In late 1996 FONGA launched a conflict-resolution program utilizing the experience of South African and Mozambican organizations in mediation and peacebuilding; it received assistance from the South African-based Institute of Mediation Services (IMSSA).107 FONGA on August 14, 1998 issued an open letter saying war was not inevitable if civil society, progressive members of government, and UNITA united to work for peace.108 "If you want a culture of human rights, you need peace. There is no military solution to the Angolan question," Francisco Tunga Alberto told Human Rights Watch in Luanda.109

Some of the more established Angolan NGOs are now in a position to provide some support to emerging Angolan NGOs.
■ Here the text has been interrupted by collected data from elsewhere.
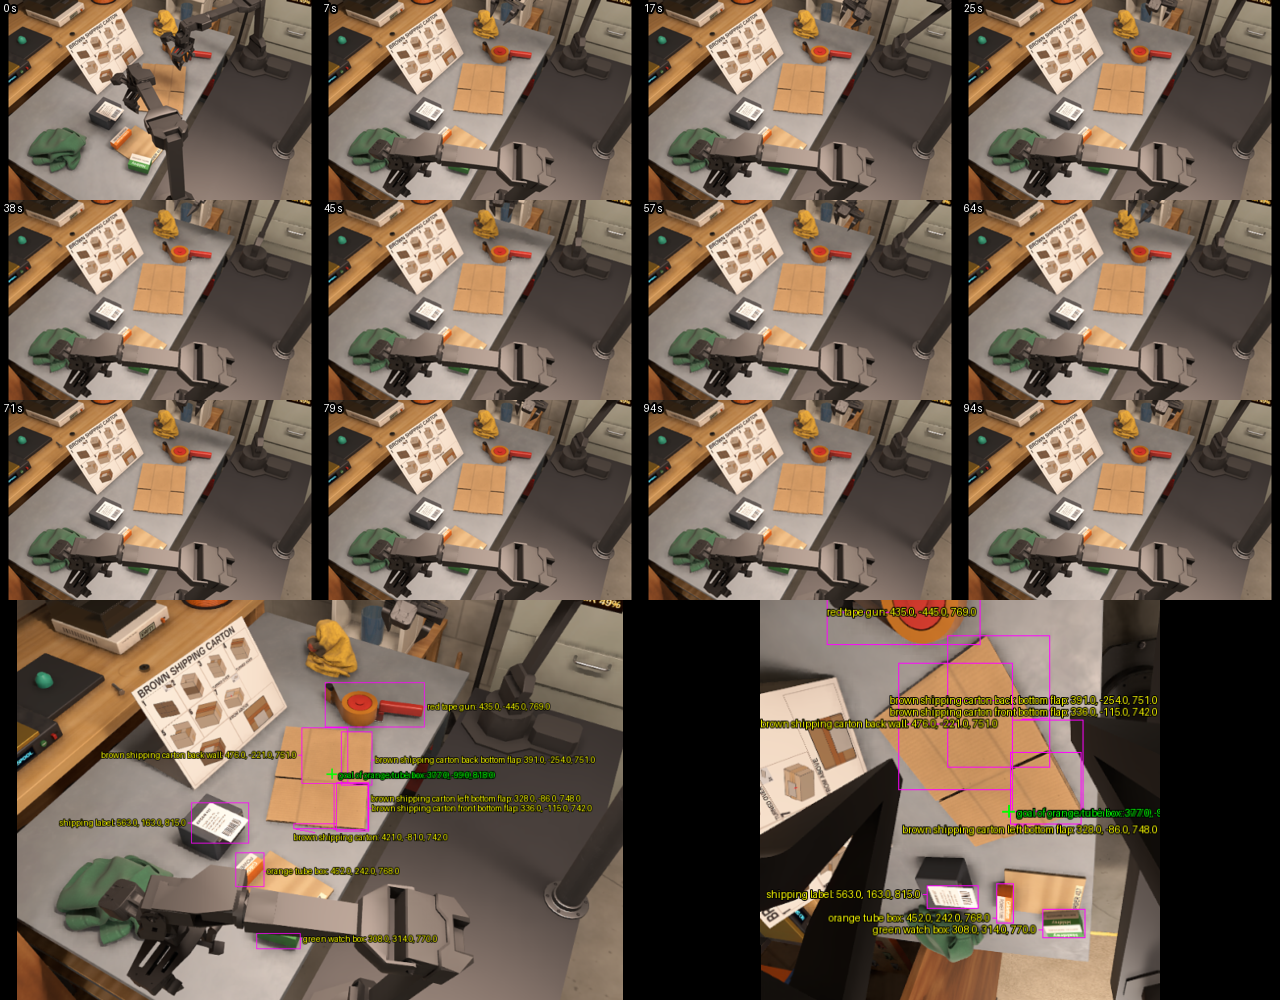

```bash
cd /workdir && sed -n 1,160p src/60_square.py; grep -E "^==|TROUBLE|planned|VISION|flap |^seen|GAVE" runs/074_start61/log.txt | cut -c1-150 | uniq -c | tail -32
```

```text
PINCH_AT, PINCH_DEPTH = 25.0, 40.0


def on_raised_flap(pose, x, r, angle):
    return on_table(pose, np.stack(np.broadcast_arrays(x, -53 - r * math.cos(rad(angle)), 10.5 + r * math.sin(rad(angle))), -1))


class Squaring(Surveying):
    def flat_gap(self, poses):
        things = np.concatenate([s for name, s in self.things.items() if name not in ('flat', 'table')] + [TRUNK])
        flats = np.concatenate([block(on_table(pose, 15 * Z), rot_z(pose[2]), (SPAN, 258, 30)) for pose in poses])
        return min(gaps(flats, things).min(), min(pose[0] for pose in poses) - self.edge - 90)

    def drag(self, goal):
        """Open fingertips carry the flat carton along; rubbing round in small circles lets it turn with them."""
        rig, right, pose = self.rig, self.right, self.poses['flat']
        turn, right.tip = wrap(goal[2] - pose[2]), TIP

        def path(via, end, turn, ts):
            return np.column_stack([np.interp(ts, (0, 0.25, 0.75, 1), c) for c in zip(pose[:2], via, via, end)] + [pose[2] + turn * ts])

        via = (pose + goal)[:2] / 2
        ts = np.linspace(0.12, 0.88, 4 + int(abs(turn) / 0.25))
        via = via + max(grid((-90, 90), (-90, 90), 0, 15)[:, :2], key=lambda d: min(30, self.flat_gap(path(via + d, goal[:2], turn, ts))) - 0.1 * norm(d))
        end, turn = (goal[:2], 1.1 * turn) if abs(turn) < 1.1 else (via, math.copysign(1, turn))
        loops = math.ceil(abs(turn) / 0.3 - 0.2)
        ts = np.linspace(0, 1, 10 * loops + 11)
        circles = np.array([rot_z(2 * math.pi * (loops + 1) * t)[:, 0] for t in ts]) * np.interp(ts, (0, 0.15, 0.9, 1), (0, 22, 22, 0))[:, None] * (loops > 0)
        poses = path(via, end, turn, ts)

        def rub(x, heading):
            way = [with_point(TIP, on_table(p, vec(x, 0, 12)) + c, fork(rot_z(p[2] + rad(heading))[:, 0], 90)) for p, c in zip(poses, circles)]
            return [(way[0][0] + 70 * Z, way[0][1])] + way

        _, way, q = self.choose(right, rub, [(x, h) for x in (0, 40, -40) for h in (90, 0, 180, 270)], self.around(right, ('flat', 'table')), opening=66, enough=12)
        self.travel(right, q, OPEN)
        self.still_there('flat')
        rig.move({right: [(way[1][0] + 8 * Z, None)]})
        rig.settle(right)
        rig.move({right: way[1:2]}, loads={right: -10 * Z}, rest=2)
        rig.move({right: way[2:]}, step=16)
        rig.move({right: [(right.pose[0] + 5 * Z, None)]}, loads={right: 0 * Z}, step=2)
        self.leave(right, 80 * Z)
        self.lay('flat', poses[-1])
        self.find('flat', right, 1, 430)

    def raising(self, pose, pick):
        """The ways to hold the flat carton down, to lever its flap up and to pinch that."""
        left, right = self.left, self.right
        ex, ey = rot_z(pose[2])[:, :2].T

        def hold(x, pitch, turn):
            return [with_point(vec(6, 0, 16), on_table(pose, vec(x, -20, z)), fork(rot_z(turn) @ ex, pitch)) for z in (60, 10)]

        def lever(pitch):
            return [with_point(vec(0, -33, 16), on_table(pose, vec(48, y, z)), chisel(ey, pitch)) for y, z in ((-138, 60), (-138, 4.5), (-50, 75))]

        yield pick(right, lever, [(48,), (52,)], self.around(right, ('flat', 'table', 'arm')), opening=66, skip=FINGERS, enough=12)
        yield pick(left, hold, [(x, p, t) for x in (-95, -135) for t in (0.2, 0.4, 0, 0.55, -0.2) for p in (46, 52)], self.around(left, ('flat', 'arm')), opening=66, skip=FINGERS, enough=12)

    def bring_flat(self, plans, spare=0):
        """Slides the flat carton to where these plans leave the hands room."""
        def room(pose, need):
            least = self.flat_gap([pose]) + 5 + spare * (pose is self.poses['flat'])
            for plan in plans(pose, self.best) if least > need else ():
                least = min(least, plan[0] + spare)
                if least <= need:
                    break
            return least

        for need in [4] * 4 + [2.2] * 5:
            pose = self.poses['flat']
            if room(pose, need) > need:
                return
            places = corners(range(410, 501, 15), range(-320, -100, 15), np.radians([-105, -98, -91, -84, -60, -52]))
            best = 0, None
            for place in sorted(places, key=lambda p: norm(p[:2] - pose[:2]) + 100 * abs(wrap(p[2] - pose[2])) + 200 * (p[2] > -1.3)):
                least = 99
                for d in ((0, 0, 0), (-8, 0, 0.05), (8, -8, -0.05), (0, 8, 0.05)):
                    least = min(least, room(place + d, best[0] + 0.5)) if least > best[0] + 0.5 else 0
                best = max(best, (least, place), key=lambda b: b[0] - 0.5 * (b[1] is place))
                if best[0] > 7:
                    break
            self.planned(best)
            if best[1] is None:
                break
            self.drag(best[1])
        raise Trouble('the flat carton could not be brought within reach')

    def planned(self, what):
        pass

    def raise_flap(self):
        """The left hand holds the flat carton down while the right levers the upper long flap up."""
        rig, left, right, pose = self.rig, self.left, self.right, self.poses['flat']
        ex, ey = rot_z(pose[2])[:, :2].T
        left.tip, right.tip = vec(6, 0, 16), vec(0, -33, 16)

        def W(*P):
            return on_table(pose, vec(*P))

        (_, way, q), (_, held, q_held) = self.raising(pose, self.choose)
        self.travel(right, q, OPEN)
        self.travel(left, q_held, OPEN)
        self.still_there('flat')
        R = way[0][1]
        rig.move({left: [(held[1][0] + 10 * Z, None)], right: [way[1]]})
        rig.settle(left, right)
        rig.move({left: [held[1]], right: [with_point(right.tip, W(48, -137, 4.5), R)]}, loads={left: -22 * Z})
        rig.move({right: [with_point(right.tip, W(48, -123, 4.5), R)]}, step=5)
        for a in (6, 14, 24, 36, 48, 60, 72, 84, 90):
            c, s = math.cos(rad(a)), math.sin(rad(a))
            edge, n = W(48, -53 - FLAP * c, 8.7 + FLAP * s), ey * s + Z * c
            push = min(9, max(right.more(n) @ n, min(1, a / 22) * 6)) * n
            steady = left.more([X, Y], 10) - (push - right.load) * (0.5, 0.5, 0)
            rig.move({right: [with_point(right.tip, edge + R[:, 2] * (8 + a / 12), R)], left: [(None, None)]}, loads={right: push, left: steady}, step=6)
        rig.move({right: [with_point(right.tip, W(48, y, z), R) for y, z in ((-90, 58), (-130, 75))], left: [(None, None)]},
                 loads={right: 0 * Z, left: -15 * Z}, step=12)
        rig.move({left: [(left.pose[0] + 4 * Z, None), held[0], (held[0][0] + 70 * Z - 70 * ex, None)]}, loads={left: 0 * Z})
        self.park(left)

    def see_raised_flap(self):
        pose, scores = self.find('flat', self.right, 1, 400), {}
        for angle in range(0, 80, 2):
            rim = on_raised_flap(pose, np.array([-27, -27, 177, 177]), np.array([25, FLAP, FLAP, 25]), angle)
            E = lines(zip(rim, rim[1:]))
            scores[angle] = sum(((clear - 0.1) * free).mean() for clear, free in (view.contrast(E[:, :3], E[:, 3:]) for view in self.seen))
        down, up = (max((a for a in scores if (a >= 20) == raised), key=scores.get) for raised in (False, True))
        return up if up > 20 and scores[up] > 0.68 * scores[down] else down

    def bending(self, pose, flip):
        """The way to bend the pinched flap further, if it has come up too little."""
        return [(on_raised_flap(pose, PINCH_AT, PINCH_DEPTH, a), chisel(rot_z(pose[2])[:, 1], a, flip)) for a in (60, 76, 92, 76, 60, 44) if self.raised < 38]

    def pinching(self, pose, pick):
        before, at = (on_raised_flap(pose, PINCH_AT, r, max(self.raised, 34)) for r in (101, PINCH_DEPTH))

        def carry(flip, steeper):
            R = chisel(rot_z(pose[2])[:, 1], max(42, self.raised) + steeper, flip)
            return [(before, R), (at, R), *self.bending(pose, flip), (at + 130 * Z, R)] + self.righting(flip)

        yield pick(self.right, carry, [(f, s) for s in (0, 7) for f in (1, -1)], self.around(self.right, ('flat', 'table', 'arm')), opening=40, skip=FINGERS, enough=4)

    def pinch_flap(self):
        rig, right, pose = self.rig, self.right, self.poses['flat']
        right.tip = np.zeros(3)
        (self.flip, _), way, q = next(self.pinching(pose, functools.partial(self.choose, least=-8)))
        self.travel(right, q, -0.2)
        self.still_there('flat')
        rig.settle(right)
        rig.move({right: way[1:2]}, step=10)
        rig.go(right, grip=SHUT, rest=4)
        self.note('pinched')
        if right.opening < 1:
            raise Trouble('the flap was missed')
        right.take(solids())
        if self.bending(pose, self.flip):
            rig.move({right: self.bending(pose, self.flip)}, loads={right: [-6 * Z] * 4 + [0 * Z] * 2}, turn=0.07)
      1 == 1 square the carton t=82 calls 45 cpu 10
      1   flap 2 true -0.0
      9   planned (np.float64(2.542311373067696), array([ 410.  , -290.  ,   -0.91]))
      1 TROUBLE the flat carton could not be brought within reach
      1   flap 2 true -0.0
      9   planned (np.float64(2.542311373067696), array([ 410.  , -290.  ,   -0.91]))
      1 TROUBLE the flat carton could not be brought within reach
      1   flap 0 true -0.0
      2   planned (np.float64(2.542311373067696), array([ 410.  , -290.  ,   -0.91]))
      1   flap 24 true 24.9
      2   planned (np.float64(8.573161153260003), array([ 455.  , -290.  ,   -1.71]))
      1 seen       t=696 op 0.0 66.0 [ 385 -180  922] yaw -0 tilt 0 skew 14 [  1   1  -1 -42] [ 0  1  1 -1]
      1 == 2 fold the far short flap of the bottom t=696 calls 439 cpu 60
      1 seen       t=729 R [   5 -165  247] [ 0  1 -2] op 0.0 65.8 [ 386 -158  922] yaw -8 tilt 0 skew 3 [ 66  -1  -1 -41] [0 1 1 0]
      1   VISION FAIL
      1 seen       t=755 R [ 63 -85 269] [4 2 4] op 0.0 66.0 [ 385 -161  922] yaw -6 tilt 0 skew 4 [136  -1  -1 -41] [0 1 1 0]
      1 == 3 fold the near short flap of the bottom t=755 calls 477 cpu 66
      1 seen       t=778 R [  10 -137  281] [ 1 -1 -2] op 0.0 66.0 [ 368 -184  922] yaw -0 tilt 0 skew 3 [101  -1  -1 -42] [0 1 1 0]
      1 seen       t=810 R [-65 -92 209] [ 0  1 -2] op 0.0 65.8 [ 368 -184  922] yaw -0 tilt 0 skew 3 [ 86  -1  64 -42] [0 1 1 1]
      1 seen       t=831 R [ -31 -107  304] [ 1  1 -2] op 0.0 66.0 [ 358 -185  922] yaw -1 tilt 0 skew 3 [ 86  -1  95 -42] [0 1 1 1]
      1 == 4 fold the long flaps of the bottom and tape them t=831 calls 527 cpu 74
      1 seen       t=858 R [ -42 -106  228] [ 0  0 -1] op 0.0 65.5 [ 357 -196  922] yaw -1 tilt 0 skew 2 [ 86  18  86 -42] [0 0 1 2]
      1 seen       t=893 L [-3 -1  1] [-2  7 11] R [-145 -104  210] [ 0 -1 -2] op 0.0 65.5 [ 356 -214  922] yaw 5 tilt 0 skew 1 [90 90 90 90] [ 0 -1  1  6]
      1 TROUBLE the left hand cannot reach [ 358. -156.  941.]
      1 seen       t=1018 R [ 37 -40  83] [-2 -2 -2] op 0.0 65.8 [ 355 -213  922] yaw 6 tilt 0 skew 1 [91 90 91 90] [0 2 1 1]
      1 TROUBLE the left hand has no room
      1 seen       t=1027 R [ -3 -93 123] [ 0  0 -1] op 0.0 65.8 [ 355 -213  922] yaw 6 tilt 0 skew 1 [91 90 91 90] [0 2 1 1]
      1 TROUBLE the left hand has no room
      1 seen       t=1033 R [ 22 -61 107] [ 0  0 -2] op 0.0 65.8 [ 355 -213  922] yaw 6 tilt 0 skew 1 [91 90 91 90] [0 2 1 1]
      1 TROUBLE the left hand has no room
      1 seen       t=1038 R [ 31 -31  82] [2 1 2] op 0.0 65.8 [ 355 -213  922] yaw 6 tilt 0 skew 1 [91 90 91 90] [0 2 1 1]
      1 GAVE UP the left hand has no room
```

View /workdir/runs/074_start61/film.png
In 1997, Namibia's National Society for Human Rights (NSHR) trained eight Angolans to become human rights monitors, with a grant from the European Human Rights Foundation. However, Manuel Neto, executive director of the then newly formed Windhoek-based Angolan Human Rights League (LADH), was arrested on May 18, 1998 by the Namibian authorities. His whereabouts were initially unknown, although ten days later the Namibian authorities announced they had deported him to Angola because heconstituted a "threat to national security."110 He is currently in Lubango. When LADH was launched in April 1998 and registered in Namibia it was immediately denounced by the Angolan embassy in Windhoek as a mouthpiece for UNITA. The summary deportation of Neto was condemned by Amnesty International and Human Rights Watch because he had been given refugee status by the Namibian authorities.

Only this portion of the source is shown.